Bitcoin’s price has changed a lot since then. In November 2021, one bitcoin was worth $69,000. In November 2022, its value was down to $21,000. 21 But how can something that was created out of nothing have any value? It’s partly scarcity: There will only ever be 21 million bitcoin in existence.
It also takes a lot of electricity to mine, or earn, bitcoin. Computers earn bitcoin by solving complicated math puzzles. The first computer to solve a particular puzzle wins the bitcoin, so miners compete against one another to run more, faster computers.22 That requires power! In one year, bitcoin uses as much energy as a small country like Malaysia.23 That doesn’t count other cryptocurrencies and blockchain technologies like non-fungible tokens (NFTs), digital certificates of ownership for online artworks and other content. Energy use is a very real cost that gives bitcoin some of its value, even as it emits over 24 million tons of CO2 every year, contributing to global warming.24
So far the value of bitcoin has risen and fallen so wildly that it hasn’t proven to be a good way to run an economy. Most Salvadorans don’t use it and most businesses don’t take it, even though they’re supposed to by law. But maybe that’s a good thing: A year after the government made it an official currency, bitcoin’s value was down by more than half! Cryptocurrency is still such a new technology that it’s hard to tell how things will look in the future. Will crypto become a useful currency or stay as it is, an investment with potentially high risks and rewards?
IN $ WE TRUST
Ultimately, every currency relies on trust. It’s ironic that currency is useful to us because we can use it to do business with people we’ve never met and that we have no reason to trust, but our entire money system would fall apart if we didn’t all trust in one important idea: that our money is worth something, whether it’s made of paper or binary code.

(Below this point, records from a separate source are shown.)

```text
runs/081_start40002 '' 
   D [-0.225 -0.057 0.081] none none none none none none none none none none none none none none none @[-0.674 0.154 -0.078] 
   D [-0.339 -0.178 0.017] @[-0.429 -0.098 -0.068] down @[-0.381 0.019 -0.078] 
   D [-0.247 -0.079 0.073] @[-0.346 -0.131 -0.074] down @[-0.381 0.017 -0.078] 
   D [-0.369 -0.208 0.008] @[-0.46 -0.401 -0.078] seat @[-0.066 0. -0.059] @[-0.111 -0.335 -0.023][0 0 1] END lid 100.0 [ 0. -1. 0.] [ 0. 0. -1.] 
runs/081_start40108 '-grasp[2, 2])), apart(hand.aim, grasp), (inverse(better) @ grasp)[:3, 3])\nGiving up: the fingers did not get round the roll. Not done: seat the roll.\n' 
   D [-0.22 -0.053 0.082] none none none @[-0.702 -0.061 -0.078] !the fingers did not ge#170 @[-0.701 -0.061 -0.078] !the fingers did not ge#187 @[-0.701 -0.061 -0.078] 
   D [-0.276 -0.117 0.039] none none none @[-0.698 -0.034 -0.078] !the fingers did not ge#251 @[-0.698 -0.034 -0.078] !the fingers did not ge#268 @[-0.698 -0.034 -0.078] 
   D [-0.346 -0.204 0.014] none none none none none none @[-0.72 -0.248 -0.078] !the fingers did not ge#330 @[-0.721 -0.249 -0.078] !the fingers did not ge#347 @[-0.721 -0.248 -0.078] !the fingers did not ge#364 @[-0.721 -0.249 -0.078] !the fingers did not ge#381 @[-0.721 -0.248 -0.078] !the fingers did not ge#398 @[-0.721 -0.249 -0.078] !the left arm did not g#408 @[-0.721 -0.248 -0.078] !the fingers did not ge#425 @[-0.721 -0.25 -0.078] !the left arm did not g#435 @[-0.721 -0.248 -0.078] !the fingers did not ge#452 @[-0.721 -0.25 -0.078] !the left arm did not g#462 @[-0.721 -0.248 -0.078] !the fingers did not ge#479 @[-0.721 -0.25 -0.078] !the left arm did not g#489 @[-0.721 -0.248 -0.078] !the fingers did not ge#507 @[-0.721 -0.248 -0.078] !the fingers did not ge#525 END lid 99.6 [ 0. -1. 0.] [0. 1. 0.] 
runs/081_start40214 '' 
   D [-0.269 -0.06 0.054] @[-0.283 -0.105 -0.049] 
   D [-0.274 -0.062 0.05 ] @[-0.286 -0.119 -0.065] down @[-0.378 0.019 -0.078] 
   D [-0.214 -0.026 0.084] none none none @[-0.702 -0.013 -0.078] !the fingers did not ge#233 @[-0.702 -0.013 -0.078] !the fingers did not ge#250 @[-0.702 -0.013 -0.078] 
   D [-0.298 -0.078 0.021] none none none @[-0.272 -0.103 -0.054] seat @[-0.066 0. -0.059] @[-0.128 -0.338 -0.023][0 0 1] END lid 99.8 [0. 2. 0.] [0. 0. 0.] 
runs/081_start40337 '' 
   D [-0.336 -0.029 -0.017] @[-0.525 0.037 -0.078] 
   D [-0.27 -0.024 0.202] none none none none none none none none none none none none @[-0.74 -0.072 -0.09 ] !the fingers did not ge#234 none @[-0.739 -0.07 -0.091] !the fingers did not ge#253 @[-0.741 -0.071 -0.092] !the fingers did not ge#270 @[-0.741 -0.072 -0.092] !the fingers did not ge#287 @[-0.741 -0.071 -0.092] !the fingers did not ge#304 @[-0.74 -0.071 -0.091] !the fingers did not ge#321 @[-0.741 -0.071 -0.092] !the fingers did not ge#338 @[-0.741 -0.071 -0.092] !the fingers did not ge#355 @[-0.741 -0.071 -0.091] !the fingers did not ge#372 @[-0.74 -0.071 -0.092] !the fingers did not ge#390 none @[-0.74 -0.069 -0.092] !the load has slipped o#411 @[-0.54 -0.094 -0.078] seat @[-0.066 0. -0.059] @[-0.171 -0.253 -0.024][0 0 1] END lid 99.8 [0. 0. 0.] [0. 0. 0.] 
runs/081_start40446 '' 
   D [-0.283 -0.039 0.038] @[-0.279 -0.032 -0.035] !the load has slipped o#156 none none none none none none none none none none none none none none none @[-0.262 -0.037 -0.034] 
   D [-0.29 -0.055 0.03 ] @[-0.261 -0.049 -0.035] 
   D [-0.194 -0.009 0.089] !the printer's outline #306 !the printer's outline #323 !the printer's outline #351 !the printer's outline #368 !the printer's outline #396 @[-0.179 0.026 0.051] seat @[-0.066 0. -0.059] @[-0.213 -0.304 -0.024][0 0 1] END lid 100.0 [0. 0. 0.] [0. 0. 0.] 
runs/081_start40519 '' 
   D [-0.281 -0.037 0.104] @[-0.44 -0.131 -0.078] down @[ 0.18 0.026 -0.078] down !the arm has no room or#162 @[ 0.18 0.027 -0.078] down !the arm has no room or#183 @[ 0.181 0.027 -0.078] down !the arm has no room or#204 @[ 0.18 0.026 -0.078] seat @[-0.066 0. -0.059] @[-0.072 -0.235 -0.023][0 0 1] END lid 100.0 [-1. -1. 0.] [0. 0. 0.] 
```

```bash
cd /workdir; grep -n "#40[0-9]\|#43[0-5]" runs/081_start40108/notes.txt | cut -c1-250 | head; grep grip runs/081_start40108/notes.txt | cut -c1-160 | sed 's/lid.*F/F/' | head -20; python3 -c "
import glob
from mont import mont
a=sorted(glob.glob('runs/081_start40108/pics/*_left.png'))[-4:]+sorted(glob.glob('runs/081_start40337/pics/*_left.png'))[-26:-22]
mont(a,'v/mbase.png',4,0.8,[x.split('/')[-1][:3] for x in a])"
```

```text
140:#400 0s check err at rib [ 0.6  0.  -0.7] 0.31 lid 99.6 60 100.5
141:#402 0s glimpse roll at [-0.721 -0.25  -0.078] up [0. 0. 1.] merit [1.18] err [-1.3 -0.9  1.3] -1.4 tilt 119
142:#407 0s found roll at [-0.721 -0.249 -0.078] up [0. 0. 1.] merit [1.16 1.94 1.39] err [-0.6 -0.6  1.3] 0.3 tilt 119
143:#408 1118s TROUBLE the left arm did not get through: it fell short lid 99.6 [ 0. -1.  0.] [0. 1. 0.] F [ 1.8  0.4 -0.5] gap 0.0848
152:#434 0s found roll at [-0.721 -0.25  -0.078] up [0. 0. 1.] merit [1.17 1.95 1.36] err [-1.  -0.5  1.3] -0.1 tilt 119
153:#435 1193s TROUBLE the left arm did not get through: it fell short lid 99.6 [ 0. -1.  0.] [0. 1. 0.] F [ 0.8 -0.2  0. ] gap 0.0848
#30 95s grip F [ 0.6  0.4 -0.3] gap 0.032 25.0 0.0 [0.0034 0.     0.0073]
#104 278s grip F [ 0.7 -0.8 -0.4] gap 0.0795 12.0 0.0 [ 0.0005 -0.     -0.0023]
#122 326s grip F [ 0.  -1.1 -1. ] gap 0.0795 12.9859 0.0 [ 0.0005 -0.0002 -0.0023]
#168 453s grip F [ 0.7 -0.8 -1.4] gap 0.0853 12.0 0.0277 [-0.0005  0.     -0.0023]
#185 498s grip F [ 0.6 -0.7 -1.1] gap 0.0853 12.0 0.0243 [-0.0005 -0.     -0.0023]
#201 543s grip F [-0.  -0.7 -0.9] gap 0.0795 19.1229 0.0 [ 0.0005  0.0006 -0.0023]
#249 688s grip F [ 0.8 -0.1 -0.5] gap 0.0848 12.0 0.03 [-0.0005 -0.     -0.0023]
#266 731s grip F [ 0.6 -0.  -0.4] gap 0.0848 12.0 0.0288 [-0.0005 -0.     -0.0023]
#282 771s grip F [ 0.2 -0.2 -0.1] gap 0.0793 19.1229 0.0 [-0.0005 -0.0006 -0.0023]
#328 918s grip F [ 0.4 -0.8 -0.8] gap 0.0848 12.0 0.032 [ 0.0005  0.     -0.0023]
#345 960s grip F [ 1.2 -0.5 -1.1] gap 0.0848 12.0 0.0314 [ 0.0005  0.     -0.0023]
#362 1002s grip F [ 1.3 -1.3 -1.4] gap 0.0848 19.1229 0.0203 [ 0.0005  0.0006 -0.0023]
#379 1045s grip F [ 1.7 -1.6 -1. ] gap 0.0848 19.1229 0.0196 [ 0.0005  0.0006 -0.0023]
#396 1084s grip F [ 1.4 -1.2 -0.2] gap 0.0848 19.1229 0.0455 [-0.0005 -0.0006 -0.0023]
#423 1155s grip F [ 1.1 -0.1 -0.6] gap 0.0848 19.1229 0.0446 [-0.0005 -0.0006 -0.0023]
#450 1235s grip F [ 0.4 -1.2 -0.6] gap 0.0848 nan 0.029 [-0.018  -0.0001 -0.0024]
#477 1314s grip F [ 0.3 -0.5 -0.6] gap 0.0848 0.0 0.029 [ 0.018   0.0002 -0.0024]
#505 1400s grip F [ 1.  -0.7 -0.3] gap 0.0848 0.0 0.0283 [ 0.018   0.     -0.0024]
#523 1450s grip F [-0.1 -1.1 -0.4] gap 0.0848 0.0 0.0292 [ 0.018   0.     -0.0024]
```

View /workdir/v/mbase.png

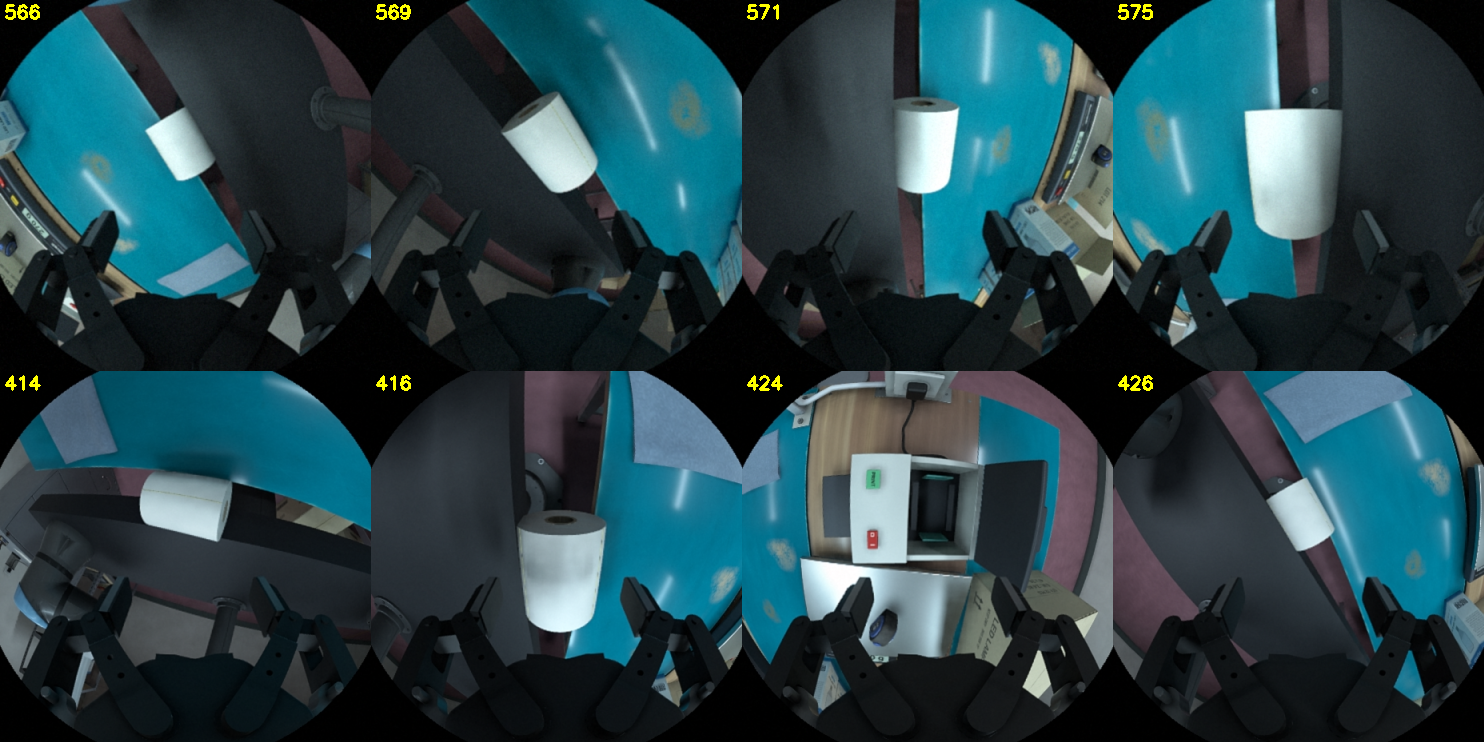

We all use money because we all believe everyone else will accept it and use it, too. As soon as people stop believing money is worth something—poof! It’s worthless. That’s pretty serious magic.
What about that pooping donkey money, though?
It was used briefly in parts of Germany around the First World War. The German economy was in such bad shape that a variety of notgeld, or “emergency money,” was printed on everything from foil to compressed coal dust to give Germans a way to pay for things. There were no computers at the time, so virtual money wasn’t an option.
The donkey was only one of many types of notgeld, some issued by the government and some by local towns and even by clubs. By 1924, Germany stopped allowing people to print and use notgeld, and the pooping donkey and its friends became collectors’ items, as they still are today.25
What happens to your currency when it’s not considered money anymore? In the case of the donkey notgeld, even the people who made the currency knew it wouldn’t be good forever. Below the donkey was printed as a joke about how anyone who used this money was a donkey, too.